Akhirnya Sera makan malam bersama Damar dan kedua orang tuanya, sesekali mereka mengobrol dan bercanda tawa, suasana akrab pun seketika tercipta di antara mereka.
"Kamu tahu tidak, sewaktu kecil Damar pernah menjadi model cilik, loh," ungkap Lusi bangga.
"Oh, iya? Aku baru tahu, Tante."
"Damar tidak pernah cerita?" tanya Lusi.
Sera menggeleng, "Tidak, Tante."
"Mungkin Damar malu, Ma," sela Erick sembari melirik Damar yang sejak tadi hanya menyimak obrolan Sera dan sang mama.
"Kenapa malu, Pa? Seharusnya bangga, dong," sambung Lusi.
"Iya, sekarang dia kan sudah dewasa," imbuh Erick.
"Aku jadi penasaran, seperti apa Mas Damar kecil." Sera sambil menatap Damar sambil terkekeh.
"Waktu kecil, Damar itu ganteng banget," tutur Lusi.
"Sampai sekarang juga masih ganteng, kok." Akhirnya Damar menyela dengan penuh percaya diri.
"Narsis!" seru Sera.
"Memang benar, seluruh dunia pun mengakui itu," ucap Damar semakin menjadi.
"Dunia apa? Dunia halu atau dunia lain?" ejek Sera, sejujurnya di dalam hati, dia memang mengakui ketampanan wajah Damar meskipun lelaki itu sudah berumur tiga puluh tujuh tahun. Dan sekilas Damar mengingatkannya pada sang mantan kekasih.
Damar sontak tertawa mendengar ejekan Sera, sedangkan Lusi dan Erick merasa senang melihat interaksi dua insan di hadapan mereka itu.
Melihat tawa lepas Damar membuat mereka semakin yakin jika Sera pasti bisa membahagiakan sang putra.
"Kalian memang pasangan yang serasi, semoga hubungan kalian langgeng terus, ya," harap Lusi terharu.

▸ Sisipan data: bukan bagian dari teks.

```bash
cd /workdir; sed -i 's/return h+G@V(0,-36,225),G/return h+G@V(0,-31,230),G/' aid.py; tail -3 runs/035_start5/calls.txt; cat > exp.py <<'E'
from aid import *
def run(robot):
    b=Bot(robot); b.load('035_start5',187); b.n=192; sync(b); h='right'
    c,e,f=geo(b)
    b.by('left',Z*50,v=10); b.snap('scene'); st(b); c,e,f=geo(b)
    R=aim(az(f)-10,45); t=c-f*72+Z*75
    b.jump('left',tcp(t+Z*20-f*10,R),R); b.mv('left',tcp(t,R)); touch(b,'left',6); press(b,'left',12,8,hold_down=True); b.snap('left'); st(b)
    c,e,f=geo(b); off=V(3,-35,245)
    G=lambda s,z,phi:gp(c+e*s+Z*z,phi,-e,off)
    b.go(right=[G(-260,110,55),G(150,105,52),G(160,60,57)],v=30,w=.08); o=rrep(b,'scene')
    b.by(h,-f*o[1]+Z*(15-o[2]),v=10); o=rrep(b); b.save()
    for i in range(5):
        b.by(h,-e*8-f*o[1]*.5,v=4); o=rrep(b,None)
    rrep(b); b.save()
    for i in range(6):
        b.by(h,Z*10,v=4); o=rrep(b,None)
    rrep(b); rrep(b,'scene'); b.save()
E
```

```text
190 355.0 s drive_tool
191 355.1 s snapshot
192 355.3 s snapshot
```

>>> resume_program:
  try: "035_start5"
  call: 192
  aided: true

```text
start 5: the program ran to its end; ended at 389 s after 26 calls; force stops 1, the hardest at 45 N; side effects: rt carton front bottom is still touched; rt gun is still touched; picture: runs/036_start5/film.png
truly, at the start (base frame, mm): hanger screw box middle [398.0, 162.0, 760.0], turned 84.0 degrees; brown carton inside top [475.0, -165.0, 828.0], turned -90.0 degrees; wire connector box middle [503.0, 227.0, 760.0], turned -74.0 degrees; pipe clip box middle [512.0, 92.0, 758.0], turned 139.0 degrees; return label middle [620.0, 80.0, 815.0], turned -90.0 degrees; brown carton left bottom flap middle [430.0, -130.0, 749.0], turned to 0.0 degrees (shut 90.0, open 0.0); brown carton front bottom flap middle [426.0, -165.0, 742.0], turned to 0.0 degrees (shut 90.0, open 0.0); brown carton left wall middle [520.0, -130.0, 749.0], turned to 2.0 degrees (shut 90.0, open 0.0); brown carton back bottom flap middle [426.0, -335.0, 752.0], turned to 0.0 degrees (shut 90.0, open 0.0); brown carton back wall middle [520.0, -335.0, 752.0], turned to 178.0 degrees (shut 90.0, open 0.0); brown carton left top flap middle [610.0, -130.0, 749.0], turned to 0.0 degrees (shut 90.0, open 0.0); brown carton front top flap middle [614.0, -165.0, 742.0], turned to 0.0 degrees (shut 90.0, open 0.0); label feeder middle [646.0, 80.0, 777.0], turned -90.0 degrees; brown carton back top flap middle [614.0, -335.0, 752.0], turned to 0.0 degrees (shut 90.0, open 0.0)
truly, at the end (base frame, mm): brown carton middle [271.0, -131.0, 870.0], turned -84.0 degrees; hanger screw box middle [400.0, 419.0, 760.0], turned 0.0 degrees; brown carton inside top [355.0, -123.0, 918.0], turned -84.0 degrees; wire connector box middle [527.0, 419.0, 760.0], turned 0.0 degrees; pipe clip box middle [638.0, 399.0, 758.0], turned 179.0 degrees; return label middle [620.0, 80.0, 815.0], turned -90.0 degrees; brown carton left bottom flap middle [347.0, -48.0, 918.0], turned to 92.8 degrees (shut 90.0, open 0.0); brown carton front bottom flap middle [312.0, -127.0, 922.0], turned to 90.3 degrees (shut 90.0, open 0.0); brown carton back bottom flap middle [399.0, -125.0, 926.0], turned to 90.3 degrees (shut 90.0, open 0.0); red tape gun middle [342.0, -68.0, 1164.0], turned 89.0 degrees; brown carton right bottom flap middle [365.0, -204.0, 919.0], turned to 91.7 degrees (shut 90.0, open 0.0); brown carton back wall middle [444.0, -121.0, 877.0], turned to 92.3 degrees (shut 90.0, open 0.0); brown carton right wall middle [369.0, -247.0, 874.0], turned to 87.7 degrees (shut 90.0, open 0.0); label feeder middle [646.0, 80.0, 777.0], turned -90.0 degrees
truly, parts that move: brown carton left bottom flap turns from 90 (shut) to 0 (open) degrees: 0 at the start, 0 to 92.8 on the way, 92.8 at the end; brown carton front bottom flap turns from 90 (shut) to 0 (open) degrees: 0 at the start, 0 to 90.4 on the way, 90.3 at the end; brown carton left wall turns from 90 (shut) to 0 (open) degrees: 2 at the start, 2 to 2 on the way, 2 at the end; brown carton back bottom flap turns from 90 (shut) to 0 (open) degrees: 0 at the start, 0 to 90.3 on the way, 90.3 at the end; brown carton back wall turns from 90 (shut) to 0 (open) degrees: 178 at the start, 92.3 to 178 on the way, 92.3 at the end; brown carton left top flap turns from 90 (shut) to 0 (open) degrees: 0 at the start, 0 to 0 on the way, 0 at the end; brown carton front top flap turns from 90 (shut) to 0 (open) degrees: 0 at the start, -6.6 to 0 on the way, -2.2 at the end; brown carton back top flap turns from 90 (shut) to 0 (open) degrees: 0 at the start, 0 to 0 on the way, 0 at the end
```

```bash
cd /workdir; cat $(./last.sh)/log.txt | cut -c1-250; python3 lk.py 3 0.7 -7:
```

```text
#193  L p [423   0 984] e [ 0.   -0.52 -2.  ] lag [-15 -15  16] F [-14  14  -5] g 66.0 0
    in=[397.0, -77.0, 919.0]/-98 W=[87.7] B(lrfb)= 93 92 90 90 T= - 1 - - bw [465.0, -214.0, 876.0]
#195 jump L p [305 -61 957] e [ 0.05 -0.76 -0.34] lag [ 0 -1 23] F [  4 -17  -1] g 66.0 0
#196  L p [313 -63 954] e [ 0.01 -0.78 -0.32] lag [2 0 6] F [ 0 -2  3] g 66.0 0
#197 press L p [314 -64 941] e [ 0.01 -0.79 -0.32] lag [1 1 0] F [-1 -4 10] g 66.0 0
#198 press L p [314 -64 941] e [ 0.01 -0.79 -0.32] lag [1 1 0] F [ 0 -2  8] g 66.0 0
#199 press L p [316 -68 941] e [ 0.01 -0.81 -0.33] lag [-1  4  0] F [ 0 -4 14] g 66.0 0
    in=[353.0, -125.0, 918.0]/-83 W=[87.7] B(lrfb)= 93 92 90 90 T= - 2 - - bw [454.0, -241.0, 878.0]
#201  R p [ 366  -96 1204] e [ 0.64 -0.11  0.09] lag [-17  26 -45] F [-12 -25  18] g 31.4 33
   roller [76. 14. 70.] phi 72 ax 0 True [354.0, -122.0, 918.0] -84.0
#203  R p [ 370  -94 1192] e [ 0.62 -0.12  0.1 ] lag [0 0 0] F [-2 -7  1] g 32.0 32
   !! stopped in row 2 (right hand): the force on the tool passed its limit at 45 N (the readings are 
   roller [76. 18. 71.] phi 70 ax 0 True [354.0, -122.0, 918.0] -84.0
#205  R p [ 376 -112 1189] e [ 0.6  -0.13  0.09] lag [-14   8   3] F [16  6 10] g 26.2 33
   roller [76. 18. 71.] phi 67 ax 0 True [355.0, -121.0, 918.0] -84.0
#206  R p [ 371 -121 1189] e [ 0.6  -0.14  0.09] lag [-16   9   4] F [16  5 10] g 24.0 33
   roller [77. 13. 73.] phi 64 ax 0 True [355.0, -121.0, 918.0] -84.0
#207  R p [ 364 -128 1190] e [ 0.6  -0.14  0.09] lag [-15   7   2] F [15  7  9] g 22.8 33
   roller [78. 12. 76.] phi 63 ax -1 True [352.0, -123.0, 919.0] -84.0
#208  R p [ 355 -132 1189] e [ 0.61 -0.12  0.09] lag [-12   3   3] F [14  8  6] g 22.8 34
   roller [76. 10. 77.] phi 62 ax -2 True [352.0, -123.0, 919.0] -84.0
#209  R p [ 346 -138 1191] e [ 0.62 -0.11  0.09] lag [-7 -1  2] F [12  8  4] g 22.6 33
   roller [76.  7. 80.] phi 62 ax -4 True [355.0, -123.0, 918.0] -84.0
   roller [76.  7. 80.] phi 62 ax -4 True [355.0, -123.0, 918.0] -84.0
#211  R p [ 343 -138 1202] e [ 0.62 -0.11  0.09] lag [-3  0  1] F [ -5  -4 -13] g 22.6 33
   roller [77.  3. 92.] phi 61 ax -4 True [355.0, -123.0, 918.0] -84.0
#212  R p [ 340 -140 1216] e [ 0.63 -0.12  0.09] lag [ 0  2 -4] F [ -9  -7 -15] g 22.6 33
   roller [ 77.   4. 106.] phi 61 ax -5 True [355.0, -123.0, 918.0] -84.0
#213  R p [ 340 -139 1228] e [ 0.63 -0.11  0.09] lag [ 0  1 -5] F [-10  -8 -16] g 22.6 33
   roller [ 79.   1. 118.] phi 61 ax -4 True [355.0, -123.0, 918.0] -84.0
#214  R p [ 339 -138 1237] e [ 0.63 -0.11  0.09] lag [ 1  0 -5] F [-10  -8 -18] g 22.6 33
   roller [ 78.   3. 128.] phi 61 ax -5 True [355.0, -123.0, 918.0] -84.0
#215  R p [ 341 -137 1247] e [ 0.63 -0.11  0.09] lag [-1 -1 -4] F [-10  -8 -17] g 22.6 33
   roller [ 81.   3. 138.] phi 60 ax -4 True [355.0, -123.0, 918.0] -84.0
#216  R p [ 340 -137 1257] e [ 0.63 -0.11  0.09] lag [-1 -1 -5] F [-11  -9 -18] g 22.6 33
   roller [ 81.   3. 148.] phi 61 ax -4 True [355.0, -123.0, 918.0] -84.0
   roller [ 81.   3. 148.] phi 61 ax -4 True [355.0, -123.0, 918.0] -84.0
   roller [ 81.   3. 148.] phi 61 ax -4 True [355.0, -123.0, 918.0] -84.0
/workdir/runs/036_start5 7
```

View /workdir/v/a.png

"Iya, sampai jadi kakek dan nenek," sambung Erick.
Damar dan Sera langsung terdiam kemudian saling pandang, harapan Lusi juga Erick itu membuat keduanya semakin merasa bersalah karena telah membohongi mereka. Kedua orang tua itu pasti sangat terluka jika suatu saat tahu yang sebenarnya.
Keduanya pun memaksakan senyuman lalu melanjutkan makan malam dengan perasaan canggung.